The Indian economy is in a sweet spot on external front as a) brent crude prices have fallen ~35% from recent peak and b) rupee has appreciated by 6% from recent lows - which has led to reversal in foreign flow sentiment for Indian markets (from negative to positive). Current external environment bodes well for current account balance (foreign trade and flows), fiscal deficit, inflation and interest rates. Though global growth concerns would be negative for Indian exports, we expect current global environment to have an overall net positive impact on India’s growth (as India is a net importer of commodities). We also expect lower crude to support demand revival, by adding to disposable income (as per NSSO’s 68th survey ~12% of average Indian’s wallet spend directly depends on crude while rest 88% is impacted indirectly) and enhancing India Inc’s margins (by reduction in fuel, material and freight cost), though after a quarter’s lag (Q4FY19 end/start of Q1FY20E). The liquidity situation at NBFCs too should improve, as RBI has taken measures to ease the situation, such as a) Banks’ outstanding (o/s) credit to NBFCs was up 57% yoy in Nov 2018 and b) RBI’s liquidity adjustment facility (LAF) was in the surplus zone for most of Dec 2018. However, not all is hunky dory as: a) the fiscal situation remains weak (115% of BE for fiscal deficit already utilized), a mild fiscal slippage cannot be ruled out, b) there is moderation in industry growth, given that GST-related disruption in the base has settled and the festive season was rather lukewarm, c) urban consumption demand too is moderating, as 7th Central Pay Commission (CPC) benefits settle into the base.
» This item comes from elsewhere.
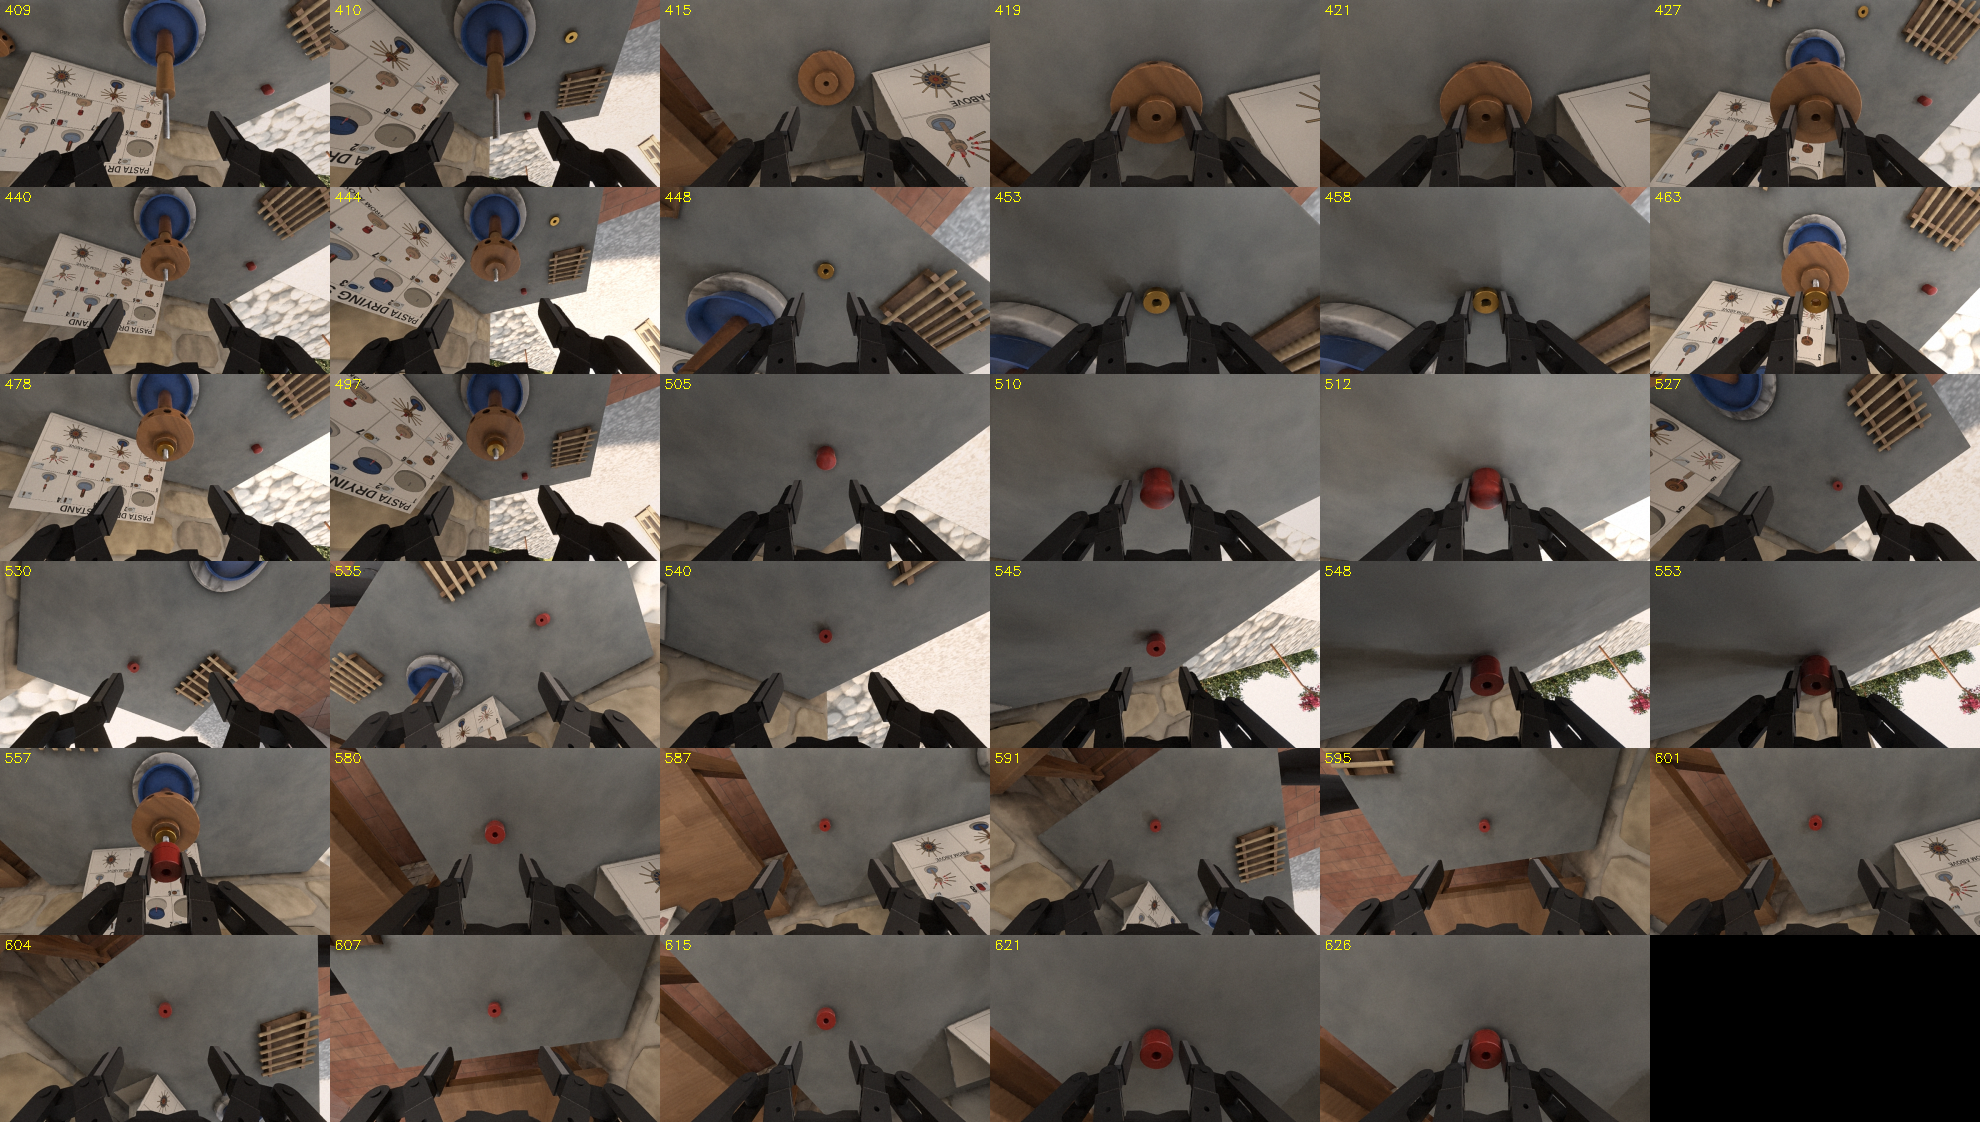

In this note, we highlight five emerging key trends (inching close to private capex revival, consumption dichotomy, strength in electricity and coal, lower crude and liquidity situation) and how to play them.
Sharp turnaround in external macro environment; domestic growth moderates: A sharp turnaround is seen in India’s external situation (lower crude, rupee appreciation), bodes well for India’s a) current account balance, b) fiscal deficit, c) flows to Indian markets, d) consumer’s disposable income (as petrol, diesel and other related prices come down, albeit with a lag) and e) India Inc’s profit margin. However, the domestic demand environment on the other hand, has seen moderation with the settling of GST implementation-related low base and growth having resumed a normal course. To our dismay, festive season sales have been lukewarm at best with poor indirect tax collection (FYTD19 collections have been flat). If the global environment stabilizes around current levels, we expect benefits to the domestic economy to accrue by the end of Q4FY19E/start of Q1FY20E, thus supporting domestic consumption demand revival.
Fiscal space tight as indirect tax collection and disinvestment receipts lag: FYTD19 (till Nov 2018) fiscal deficit utilization stands at 115% of budgeted estimate (BE) for FY19. Weak fiscal deficit is due to: a) poor indirect tax collections (flat FYTD19) and b) lagged disinvestment receipts (FYTD19 ~20% of BE vs 72% last year, FYTD18). The front loading in expenditure in the early part of the year has abated, with 15% decline observed in overall expenditure in Nov 2018. While we do not rule out a fiscal slippage, the same could be contained at 10bp of GDP (3.4% of GDP against 3.3% budgeted for FY19), as there is a likelihood of the government pushing pending payments to states, Food Council of India, etc. until FY20E (adding to arrears).
Monetary and credit indicators strengthen: RBI has supported the IL&FS scare-led NBFC liquidity crunch by: a) injecting liquidity into LAF for most of Dec 2018, and b) easing norms for bank lending to NBFCs. These measures have led to 57% rise in banks’ o/s credit to NBFCs in Nov 2018. Moreover, ex-NBFC, non-food SCB credit too registered strong 11.4%yoy growth in Nov 2018.
Rural/urban consumption divide stark; rural consumption remains strong but we would monitor Rabi sowing progress: The dichotomy in consumption space continues. Personal 4W sales were weak, perhaps due to fading 7th CPC benefits, interest rate rise in 2018 and higher crude prices (scaled back since Nov 2018). We expect moderation to continue until mid-2019. However, our rural scorecard looks robust, having derived benefits from a reasonable kharif crop, increase in agri and allied activities loan growth, reasonable 3mma tractor sales on a high base; overall, rural consumption demand growth has outpaced urban. We see weak rabi crop as a key challenge to rural consumption, as rabi sowing as of Dec end was down 3% yoy. As 90% of rabi sowing is done by Jan end, we would closely track its development.
Private capex revival likely: Capacity utilisation uptick and capital availability are the key levers for private capex revival. With capacity utilisation in Sep 2018 at 76.1% and GNPA falling 70bp to 10.8% from a peak of 11.5% in Mar 2018, both levers seem to be warming up for a possible private capex revival. However, it may take a few quarters for the cycle to take shape, as GNPAs are still high on an absolute basis. Nonetheless, the cycle seems to be inching closer and we would keenly watch for developments on this front.